Saturday, October 12, 2013

A treatise on breastaurants


 
From the very first moment I heard about Hooters—and I think I was in high school—I was outraged. Now you can simply put my outrage down to some bitchy feminist ideal, but I assure you that my outrage goes much further than that. Still, it’s an outrage that, over the last twenty years or so, I’ve had a little trouble defining.

I do know that the concept of hiring women—and only women—for a certain position within a business is by definition discriminatory. How is it possible that a so-called legitimate “family” business—not a strip club mind you—can get away with hiring only women, and not men, as servers? Further, how is it legal, in this day and age, to practice single-gender hiring based on a woman’s looks?

And what does it say about us as a society that we’ve taken the forward strides brought to us by so many brilliant, equal-rights-fighting, capable women like Susan B. Anthony, Eleanor Roosevelt, Rosa Parks, Gloria Steinem, and Anita Hill and pretty much flushed them down a big fucking toilet?
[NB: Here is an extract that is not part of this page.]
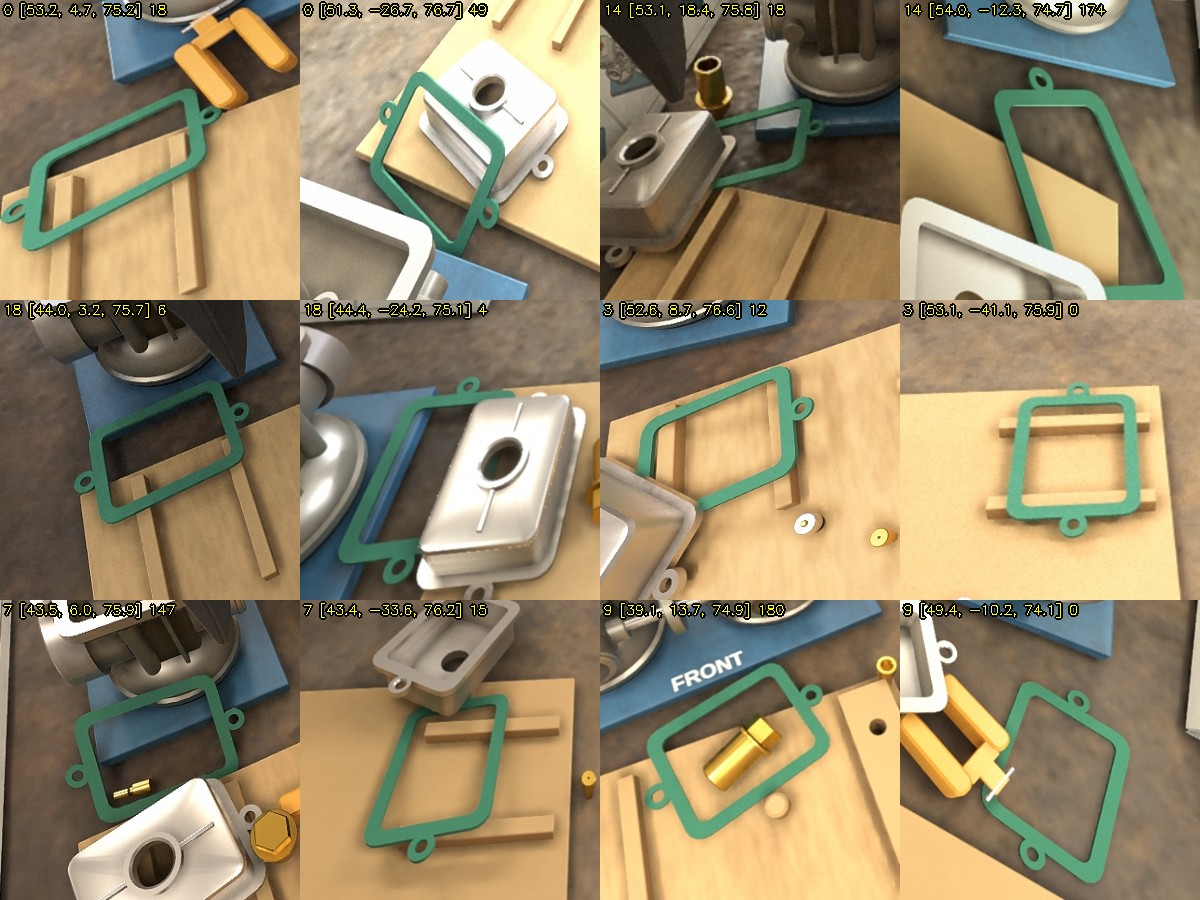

What started with Hooters has now lead to several national chains that have taken the hiring process to a place so degrading that it’s about reducing women to one (okay two) body parts: their breasts. These businesses are literally hiring a good pair of tits to wait on their customers. (I’m sure that they would argue that it’s not just about the boobs. They have to hire a pair of boobs with the ability to wait tables, a feat that I am positive is not easy for anyone, boobs or not, which is why I always tip at least 20 percent, even when the service is less than stellar.)

And these businesses don’t even have the common decency to sugar-coat what they’re doing. They put their boobishness on big-ass signs right out front: Hooters, Twin Peaks, Mugs N Jugs.

Yet another part of me argues that women who are good looking and have been blessed with a nice rack have every right to use their genetic advantages to make money if they so choose. After all, if guys are going to continue to be so easily manipulated as to drop a few bucks when they see a pair of tits, then who am I to deny those women their right to collect their piece of the American pie?

Of course, that argument goes the other way too. What about all us plane-Jane types who have to rely on brains and hard work to make money? That kind of sucks.

In a burst of injustice-induced frustration, one day on Facebook I announced that I would be opening a string of restaurants called Sausage Fest. The menu would be sausage-based and we would be hiring only good-looking young men in their twenties who would sport uniforms that show off their “packages.” I said that we’d only hire young men of a certain length and girth, if you know what I mean. “Who wants to invest?” I asked, and about 20 of my female friends “liked” the status, which at this juncture of our culture is of course the only vote of the people that seems to really count for anything.

A male friend of mine pointed out that such a venture would never work. First off, heterosexual women don’t tend to patronize that kind of establishment in droves. You could cite the popularity of an enterprise such as Chippendales, but the fact of the matter is that its popularity is limited. There are strip clubs for men in virtually every town in America, but only a small smattering of Chippendales-type shows for women. Secondly, my friend pointed out that sexually explicit material that may start out aimed at heterosexual women is often usurped by gay men. Take the publication Playgirl, as an example. And while that’s not necessarily a bad thing—I’ve enjoyed a couple of really good strip shows in gay clubs alongside my gay brethren—it still changes the basic intent of my brilliant idea.

And that made me madder than ever. It also made me come to a realization: I’m not mad at Hooters for exploiting women nearly so much as I am for the fact that straight women aren’t able to exploit hot young dudes in the same fashion. ‘Cause if Sausage Fest was real? I’d be eating there breakfast, lunch and dinner.

And that, I realized, after twenty long years, may be the real reason I despise breastaurants.